What’s your favourite thing about Drupal today?

DS: I love Drupal. The architecture is extremely powerful. It’s based around content that’s defined by its metadata and can be surfaced by metadata criteria. No other CMS that I have seen does that so elegantly or in such a mature way, and also in a way that's accessible to non-developers through the Admin console. 

Websites are content. Their job is to bring content to audiences. So Drupal’s dynamic of taxonomy and views that deliver content to people based on criteria is just a golden equation for us.

I’ve just come back from our Australia New Zealand Drupal conference, DrupalSouth, which was in Sydney this year. We were fortunate to have Dries Buytaert, the founder and tech lead for the Drupal Project, and Tim Doyle, the Drupal Association CEO, come over from the US to attend. They were very positive about the scale, success and direction of Drupal and emphasised that the longevity and maturity of the product is a huge asset for something that drives so many really important websites globally. 

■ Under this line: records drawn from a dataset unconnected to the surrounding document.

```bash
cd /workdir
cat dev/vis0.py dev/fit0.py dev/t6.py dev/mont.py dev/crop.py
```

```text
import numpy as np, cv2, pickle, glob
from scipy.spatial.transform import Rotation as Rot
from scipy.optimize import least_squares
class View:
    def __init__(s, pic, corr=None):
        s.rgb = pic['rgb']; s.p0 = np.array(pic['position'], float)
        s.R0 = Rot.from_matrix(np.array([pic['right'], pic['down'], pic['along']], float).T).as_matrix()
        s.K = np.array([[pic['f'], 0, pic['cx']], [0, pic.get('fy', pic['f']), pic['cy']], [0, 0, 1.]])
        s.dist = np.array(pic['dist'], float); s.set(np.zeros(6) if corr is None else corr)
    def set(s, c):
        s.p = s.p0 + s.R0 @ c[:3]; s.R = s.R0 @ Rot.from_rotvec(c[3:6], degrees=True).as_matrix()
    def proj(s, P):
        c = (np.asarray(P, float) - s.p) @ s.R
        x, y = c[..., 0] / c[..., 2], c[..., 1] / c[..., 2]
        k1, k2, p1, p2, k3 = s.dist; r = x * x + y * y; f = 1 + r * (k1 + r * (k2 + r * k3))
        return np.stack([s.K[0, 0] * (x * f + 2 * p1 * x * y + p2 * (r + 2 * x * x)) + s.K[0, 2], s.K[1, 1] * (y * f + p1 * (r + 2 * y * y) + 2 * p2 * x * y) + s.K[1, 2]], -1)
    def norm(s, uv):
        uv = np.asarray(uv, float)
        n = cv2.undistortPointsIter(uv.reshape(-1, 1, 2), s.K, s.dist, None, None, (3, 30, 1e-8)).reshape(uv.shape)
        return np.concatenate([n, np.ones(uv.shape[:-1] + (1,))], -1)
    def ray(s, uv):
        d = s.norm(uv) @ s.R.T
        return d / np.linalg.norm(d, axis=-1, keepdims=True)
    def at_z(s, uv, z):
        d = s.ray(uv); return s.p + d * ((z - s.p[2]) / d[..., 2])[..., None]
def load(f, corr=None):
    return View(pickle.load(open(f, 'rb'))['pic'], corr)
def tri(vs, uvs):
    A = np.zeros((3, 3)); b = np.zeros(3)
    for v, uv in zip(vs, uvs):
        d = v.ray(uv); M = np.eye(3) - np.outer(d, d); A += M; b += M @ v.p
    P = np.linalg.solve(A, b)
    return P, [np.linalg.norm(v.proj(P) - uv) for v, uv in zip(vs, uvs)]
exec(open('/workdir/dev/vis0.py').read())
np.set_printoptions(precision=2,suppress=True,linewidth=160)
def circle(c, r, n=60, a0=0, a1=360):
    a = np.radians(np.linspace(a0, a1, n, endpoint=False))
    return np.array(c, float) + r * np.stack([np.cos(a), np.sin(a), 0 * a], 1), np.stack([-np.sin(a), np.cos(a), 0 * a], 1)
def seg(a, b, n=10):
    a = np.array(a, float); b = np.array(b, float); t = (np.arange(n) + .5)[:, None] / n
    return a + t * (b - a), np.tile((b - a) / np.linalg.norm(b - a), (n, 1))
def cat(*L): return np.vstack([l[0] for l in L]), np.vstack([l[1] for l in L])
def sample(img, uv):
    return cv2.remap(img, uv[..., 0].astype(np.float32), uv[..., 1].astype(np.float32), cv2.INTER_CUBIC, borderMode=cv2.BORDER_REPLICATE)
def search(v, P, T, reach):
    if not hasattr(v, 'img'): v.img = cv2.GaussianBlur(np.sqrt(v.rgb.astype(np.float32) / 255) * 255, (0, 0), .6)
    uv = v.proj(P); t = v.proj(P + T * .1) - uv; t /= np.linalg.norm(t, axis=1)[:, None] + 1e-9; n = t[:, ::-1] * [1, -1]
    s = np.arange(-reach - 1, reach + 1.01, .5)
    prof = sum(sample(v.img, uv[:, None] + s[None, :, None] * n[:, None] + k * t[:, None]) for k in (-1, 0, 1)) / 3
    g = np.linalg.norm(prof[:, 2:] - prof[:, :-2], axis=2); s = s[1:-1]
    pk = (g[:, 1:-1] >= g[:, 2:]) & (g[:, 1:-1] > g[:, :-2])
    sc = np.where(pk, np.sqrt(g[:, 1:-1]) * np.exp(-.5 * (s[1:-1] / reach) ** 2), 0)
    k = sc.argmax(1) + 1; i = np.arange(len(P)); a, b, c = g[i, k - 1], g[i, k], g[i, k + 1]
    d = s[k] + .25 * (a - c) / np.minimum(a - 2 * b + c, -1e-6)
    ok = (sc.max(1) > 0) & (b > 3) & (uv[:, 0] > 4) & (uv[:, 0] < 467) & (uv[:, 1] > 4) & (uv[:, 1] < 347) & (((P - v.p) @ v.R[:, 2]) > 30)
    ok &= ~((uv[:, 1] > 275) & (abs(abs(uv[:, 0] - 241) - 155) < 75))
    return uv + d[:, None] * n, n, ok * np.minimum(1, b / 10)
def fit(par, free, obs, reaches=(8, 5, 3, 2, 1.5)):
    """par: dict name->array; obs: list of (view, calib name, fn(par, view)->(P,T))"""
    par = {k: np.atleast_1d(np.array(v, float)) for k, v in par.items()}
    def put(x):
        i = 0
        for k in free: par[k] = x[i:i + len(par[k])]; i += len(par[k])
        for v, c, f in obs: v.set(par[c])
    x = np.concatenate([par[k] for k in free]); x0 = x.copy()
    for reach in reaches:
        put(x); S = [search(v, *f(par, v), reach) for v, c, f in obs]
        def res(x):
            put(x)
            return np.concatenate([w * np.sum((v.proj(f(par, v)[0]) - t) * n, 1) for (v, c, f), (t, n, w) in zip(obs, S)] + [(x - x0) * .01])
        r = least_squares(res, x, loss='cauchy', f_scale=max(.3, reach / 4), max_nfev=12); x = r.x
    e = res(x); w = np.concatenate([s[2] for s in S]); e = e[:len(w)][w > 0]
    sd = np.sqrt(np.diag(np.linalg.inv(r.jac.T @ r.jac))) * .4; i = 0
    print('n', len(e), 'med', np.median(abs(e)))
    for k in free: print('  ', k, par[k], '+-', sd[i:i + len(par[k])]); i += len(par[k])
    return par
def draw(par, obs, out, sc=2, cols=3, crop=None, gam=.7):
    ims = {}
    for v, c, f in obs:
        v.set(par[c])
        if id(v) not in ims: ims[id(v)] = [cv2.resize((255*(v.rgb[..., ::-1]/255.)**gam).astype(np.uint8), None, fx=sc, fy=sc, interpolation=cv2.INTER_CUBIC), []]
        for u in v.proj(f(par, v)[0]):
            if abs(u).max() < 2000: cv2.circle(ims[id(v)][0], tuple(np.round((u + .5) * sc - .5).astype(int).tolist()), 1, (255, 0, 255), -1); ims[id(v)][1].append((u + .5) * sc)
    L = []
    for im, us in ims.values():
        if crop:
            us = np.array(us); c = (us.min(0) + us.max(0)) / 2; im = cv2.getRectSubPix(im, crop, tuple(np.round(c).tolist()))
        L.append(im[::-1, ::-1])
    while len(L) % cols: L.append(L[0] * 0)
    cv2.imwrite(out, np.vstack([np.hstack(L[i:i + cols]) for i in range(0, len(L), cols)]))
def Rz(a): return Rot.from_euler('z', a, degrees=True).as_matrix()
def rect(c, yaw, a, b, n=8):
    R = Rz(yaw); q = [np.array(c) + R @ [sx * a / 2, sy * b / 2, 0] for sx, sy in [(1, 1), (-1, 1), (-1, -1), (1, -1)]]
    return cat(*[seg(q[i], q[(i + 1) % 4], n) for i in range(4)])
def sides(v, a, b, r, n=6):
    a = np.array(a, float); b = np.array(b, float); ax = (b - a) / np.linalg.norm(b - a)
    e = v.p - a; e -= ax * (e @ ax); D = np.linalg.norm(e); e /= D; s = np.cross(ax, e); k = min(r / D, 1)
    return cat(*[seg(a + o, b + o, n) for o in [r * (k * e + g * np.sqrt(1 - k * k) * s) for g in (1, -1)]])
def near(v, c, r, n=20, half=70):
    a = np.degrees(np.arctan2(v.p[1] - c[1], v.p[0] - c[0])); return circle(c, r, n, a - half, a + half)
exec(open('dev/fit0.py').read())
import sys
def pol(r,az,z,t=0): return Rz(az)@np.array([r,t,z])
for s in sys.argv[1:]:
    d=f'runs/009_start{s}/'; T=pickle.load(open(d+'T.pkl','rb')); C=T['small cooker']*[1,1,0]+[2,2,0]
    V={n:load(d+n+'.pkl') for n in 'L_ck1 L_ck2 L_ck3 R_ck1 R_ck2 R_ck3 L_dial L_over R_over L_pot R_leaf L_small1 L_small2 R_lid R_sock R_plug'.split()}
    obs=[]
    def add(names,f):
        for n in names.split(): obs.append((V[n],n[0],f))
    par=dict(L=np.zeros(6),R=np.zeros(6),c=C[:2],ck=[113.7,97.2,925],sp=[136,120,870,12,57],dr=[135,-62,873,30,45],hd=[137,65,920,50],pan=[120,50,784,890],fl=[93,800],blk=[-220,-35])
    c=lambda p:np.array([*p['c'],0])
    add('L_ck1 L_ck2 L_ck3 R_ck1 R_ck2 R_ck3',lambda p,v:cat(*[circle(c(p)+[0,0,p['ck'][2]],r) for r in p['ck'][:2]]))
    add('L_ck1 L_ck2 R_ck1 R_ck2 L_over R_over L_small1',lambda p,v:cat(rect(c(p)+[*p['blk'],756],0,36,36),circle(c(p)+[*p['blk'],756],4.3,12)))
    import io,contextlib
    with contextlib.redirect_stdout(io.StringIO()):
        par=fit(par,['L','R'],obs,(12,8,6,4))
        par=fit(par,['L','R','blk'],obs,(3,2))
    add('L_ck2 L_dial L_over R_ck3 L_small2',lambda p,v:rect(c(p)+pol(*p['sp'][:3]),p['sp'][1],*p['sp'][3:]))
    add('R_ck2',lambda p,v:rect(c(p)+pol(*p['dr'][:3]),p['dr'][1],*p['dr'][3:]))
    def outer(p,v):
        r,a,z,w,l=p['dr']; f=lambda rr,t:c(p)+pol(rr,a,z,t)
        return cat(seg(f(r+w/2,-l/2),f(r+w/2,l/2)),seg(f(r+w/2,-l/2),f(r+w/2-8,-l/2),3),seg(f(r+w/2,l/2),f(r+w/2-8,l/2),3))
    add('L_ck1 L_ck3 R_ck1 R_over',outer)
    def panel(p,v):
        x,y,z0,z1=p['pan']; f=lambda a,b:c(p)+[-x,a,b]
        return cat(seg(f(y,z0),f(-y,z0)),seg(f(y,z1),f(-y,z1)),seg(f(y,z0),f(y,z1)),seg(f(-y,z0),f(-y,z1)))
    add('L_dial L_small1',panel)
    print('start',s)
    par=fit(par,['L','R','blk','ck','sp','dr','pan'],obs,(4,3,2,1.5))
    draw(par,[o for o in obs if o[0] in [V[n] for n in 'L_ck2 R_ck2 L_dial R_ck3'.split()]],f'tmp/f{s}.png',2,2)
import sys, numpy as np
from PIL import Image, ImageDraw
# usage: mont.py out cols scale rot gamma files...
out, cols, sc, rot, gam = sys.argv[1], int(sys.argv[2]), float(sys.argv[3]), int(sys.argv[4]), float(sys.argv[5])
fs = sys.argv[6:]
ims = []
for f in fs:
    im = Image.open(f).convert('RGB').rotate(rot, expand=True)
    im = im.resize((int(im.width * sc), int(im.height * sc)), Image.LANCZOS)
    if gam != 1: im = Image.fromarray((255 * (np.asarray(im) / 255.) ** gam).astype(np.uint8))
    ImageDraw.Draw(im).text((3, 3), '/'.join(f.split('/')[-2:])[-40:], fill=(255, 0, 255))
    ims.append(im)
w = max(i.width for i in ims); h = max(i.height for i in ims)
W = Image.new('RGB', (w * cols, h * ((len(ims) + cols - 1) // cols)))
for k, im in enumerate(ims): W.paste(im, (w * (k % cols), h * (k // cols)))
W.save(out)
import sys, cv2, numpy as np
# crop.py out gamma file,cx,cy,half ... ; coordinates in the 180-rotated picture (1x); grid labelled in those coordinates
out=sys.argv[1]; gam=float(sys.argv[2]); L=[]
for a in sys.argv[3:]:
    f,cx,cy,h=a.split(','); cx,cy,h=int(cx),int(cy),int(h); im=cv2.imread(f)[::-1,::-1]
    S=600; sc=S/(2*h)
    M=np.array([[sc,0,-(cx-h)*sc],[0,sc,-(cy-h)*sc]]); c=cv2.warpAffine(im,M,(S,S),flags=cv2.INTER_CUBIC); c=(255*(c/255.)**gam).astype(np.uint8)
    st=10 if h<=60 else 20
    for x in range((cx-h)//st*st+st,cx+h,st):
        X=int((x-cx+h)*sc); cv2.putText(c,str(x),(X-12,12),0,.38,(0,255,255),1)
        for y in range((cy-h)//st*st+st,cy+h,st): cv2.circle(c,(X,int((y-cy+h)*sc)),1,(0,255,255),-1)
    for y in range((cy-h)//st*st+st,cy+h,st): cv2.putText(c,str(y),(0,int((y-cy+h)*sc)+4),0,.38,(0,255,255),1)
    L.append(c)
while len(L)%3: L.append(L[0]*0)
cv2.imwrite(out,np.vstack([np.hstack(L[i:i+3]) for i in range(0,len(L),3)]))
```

DrupalSouth 2024 (Photo: Feb Dao)

How popular is Drupal in New Zealand?

DS: There are a handful of agencies that do some Drupal in New Zealand. We do a lot of business in Wellington and for a long period of time from 2012 to perhaps 2022, Silverstripe was the preferred platform for government.

Drupal lost market share to Silverstripe. There was no getting around that fact. We looked at working with Silverstripe but decided not to maintain a huge dev team with two different flavours of PHP-based CMS. There were other business reasons not to jump to Silverstripe, too. It looked like a lot of people all trying to squeeze through the same gate

So we doubled down on Drupal.

What did doubling down on Drupal look like in practice?

DS: We participated in the all-of-government bid for the Common Web Platform in 2012. We went fairly far down that process, but ultimately we lost out to Silverstripe. 

But we stayed the course and we kept developing the product that we had pitched against Silverstripe. It went through a few iterations and we used it for a big project from 2015 to 2018, for a number of sites that we developed for Treasury. It was a very stop-start project and just before Christmas one year, they needed to stop for three months. That was okay, but what was I going to do with my team?

That was when we took our code base, tidied it up, and published it as an open source distribution for other people to use. It’s called Sector, because it's designed for the public sector in New Zealand, and it’s still going strong. Our competitors use it. We're onto our fourth major release. 

Sector was a winner at the NZ Open Source Awards in 2018

This has allowed us to reinvest in open source. You publish, put yourself out there in public, and see what people think. You listen to the criticism, the inputs and contributions, and then do better. I'm a big believer in the marketplace and that's why I like open source, and the free exchange of ideas. The best ideas survive and the weak perish. 

Sparks Interactive is doing much more than surviving! Thanks for your time today.